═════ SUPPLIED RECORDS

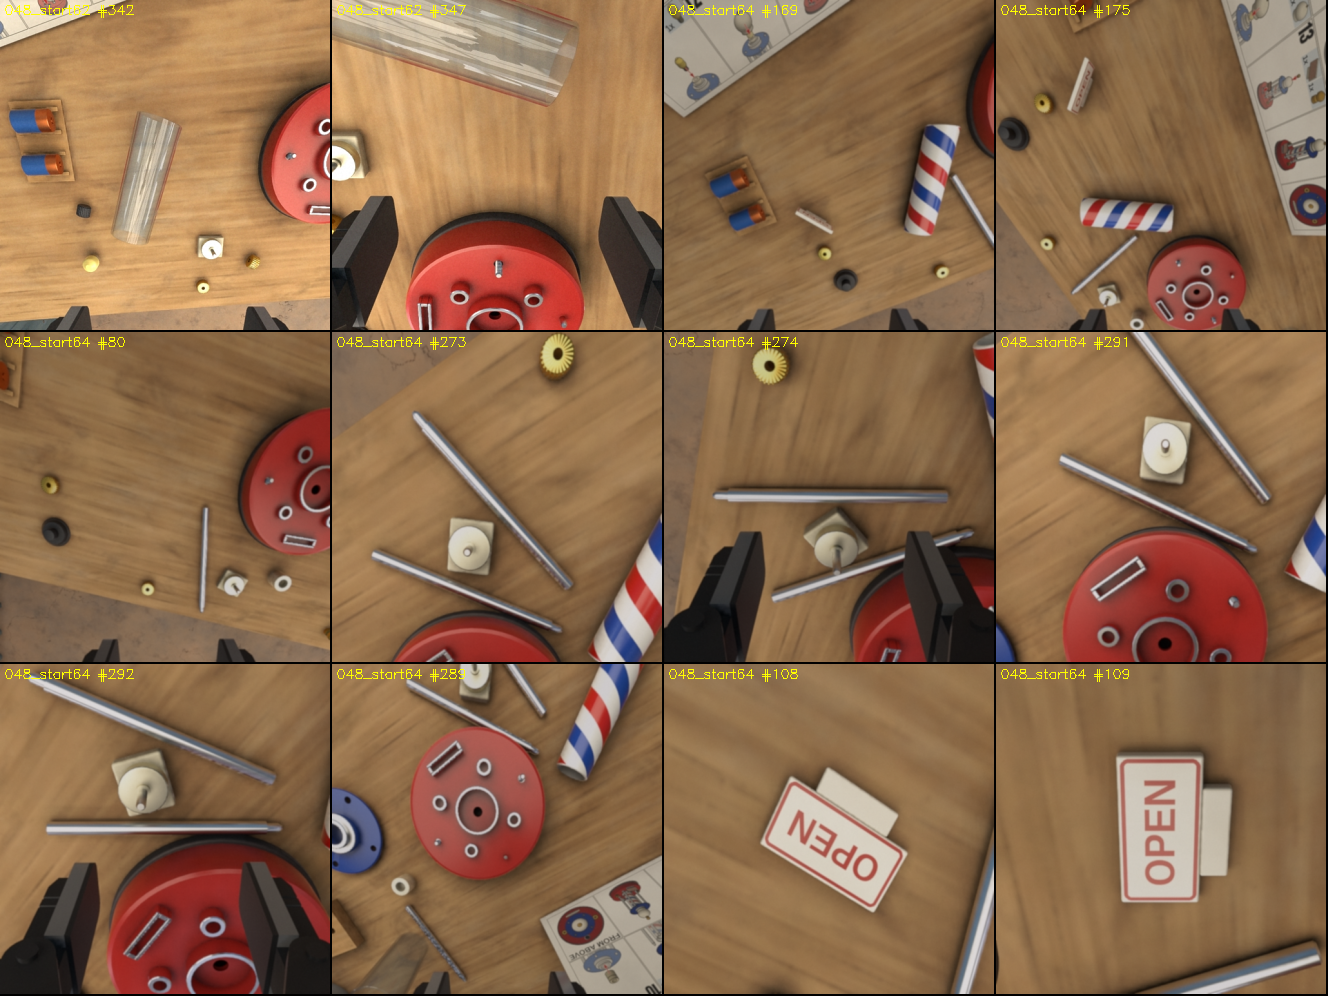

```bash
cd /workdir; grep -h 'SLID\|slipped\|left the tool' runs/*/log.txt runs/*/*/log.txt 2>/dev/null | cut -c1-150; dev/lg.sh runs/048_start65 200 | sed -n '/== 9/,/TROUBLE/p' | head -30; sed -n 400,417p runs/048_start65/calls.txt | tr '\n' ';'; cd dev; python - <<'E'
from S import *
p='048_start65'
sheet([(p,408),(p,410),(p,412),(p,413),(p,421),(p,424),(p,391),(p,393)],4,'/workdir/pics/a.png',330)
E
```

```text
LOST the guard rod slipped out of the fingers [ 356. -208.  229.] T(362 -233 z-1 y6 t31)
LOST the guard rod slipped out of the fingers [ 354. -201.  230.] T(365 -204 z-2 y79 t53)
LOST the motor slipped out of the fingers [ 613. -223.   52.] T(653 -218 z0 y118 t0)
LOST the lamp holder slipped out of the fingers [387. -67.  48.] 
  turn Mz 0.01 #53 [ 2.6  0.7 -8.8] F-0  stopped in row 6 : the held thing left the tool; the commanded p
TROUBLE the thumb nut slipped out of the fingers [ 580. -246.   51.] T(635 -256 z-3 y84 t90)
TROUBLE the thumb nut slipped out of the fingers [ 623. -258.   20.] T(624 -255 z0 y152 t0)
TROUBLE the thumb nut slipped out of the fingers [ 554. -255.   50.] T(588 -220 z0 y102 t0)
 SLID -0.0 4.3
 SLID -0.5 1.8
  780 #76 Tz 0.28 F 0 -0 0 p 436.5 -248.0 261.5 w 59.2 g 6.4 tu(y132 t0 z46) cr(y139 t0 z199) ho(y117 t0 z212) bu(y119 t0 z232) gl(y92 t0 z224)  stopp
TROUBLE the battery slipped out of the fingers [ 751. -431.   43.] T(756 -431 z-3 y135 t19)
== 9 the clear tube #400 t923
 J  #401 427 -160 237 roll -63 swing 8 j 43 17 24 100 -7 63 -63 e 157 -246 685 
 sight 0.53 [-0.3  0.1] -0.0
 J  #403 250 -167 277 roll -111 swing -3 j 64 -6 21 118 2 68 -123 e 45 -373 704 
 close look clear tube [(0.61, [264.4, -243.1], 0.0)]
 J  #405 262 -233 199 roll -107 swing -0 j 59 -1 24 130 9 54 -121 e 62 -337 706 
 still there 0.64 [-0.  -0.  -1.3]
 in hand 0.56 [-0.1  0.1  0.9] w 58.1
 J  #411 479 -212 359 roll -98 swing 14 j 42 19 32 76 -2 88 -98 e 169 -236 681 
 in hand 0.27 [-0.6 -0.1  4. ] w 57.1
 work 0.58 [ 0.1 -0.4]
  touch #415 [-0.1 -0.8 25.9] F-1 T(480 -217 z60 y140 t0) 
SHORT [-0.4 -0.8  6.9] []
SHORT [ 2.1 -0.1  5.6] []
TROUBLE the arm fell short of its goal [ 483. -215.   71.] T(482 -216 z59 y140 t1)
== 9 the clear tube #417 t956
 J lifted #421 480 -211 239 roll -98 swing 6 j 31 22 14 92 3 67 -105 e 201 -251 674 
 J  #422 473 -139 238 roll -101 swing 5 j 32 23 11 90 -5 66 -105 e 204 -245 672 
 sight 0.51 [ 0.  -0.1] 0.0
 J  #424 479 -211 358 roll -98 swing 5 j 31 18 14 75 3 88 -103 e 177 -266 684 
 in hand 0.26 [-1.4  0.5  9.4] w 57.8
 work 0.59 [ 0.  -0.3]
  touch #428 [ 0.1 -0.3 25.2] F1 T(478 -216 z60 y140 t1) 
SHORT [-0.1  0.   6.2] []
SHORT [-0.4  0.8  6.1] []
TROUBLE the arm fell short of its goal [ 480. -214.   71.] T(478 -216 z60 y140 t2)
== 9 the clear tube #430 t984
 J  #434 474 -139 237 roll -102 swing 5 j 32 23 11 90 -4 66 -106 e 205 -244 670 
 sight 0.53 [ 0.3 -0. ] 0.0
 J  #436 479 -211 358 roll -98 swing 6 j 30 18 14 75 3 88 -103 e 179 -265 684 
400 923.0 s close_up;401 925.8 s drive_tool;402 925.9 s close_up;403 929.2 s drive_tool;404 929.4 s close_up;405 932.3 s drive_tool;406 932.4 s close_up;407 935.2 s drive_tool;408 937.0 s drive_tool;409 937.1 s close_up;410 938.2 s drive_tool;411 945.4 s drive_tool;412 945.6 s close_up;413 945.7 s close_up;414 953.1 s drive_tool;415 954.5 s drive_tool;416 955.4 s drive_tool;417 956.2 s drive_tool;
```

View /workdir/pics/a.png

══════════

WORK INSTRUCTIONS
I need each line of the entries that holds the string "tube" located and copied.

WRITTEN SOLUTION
== 9 the clear tube #400 t923
 close look clear tube [(0.61, [264.4, -243.1], 0.0)]
== 9 the clear tube #417 t956
== 9 the clear tube #430 t984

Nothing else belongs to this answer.